A Portland, Oregon woman is speaking out after a homeless man repeatedly threatened to burn her house down when she confronted him about his tent, which had been set up next to her house by a communist Antifa-linked group accused of exploiting the city's unhoused for profit.
According to KPTV, on the morning of March 20, Vivica Elliott left her home on North Going Ct. in north Portland and spotted a big canvas tent on the other side of a wall that separates her property from a street. Elliot said the problem was not simply the existence of the tent, but that homeless people had been throwing trash and needles on her property.
Fed up, she confronted the man staying in the tent and told him to pack up and leave. She says he responded by threatening to set fire to her home. "He said 'I'm gonna burn your house down'," Elliott claimed. "He said it four times!" Elliott called police, but no arrests were made, and the tent was allowed to remain.
The man's tent and many tents throughout Portland had been provided and set up by the People’s Housing Project LLC. The group had been supplying homeless people with tents since 2021, but ramped up their services after the Portland Street Response was barred from doing so under newly-elected City Commissioner Rene Gonzalez, who cited a number of recent tent fires in his decision to stop the practice.
The People's Housing Project's website tries to hide who runs the business, saying "there are currently 5 of us who collectively run" the group. An investigation by The Post Millennial can reveal that four of those members are self-admitted communists Bryan Kim, Zachary Forster, Breeze Pollard and Joseph Cambroni also known as "Jorah Hollander." In a statement to KPTV, the group defended its decision to set up tents all over town.
The People's Housing Project is run by communists Bryan Kim, Zachary Forster, Breeze Pollard and Joseph Cambroni/Jorah Hollander
Forster was arrested at a Black Lives Matter-Antifa riot in Portland in October 2020 where the local Immigration and Customs Enforcement building was attacked. His Instagram username is "@Commie.Otter" and in one photo, he poses in front of a message that reads, "Queers shoot first." Pollard, a 27-year-old woman from Green Acres, Fla., was arrested in Palm Beach County in October last year on suspicion of resisting an officer. In an October 2021 photo of Kim and Forster, Kim captioned it: "The greatest fear of the right wing: a Judeo-Bolshevik conspiracy against whiteness and capitalism" and used the hashtags "culturalmarxism" and "revolution."
Zachary Forster was arrested at a violent Antifa riot in Portland in 2020
People's Housing Project manager Bryan Kim and Zachary Forster pose in a photo where the caption says they are part of a Marxist 'conspiracy against whiteness and capitalism'
In November 2022, the People's Housing Project manager Bryan Kim was asked by homeless resident Natasha Melton to stop using images of her and others at an encampment at Jason Barns Landing. In the cease and desist served by lawyer Kimberly Pray on behalf of Melton, it was argued that they were operating a "fake charity scam" to "exploit houseless people for profit."

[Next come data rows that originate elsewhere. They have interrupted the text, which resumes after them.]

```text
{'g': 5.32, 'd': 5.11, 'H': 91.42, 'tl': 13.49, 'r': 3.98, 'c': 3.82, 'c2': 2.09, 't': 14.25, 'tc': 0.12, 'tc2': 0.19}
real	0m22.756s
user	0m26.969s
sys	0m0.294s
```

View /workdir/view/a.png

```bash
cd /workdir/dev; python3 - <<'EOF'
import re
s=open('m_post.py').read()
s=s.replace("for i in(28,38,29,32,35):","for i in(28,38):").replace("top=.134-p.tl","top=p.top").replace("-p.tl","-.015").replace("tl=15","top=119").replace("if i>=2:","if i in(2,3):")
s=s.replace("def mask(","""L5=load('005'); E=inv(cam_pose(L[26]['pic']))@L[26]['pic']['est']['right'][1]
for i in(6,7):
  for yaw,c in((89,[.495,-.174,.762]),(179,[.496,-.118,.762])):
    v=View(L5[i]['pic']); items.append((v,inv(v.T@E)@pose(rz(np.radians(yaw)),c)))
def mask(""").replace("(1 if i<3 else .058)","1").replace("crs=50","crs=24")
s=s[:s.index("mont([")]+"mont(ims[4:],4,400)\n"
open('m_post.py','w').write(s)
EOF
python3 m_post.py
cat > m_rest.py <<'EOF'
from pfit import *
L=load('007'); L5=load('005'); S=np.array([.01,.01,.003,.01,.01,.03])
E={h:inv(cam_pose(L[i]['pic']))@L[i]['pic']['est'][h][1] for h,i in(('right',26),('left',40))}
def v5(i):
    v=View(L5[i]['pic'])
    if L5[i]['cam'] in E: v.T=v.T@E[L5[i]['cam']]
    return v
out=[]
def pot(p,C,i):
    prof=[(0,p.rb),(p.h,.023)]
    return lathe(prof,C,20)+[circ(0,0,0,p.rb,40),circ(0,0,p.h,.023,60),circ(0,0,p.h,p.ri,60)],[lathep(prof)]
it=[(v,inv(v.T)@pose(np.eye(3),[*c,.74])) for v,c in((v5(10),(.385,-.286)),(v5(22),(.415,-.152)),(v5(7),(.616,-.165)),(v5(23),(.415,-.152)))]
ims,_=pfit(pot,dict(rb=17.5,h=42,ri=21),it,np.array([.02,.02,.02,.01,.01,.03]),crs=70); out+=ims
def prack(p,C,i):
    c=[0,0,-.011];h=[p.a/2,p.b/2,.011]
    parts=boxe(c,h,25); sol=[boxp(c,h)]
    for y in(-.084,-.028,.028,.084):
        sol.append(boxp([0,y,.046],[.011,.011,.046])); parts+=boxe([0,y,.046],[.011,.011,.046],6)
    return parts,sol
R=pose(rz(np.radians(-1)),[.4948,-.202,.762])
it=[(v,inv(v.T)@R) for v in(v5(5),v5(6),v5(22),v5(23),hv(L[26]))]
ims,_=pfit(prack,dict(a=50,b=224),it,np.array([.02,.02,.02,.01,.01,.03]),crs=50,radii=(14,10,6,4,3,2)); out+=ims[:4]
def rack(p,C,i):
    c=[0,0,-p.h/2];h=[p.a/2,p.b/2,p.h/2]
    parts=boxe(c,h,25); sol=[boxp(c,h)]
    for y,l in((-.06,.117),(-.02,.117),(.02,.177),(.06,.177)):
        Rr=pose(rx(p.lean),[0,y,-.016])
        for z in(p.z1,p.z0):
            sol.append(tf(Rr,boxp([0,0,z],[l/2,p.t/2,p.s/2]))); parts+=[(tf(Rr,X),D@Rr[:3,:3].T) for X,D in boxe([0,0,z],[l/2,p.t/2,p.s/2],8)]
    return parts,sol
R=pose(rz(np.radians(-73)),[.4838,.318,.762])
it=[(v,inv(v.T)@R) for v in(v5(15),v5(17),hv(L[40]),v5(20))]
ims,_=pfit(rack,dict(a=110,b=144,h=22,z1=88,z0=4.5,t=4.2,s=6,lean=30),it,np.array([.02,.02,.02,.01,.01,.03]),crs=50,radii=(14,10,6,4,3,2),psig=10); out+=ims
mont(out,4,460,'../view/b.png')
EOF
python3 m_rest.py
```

Pray and her team explained that the company had "fraudulently raised at least $60,000 in the name of houseless communities throughout the City of Portland" since October 2021 via GoFundMe, Patreon, and Venmo donations.
She stated that the People's Housing Project allegedly spent a whopping 80 percent of that money on "personal and other expenses, such as t-shirts," with only 20 percent going to homeless communities.
The company was not registered with the Oregon Department of Justice Charitable Activities Section, and thus any funds it raised were legally taxable, the letter states. The attorney was reached for comment.
On their website, the People's Housing Project states that they "never take money from any large corporations, capitalist political parties, or government entities." The business brands itself on being staunchly anti-capitalist, claiming to work in the interest of ending class struggle and solving the homeless crisis. But not everyone agrees.
Vivica Elliott, the Portland woman dealing with a homeless encampment next to her house, told local media: "I don't think they see really what they're doing to the neighborhoods and to the people that live here."
The Post Millennial has reached out to Kimberly Pray for comment.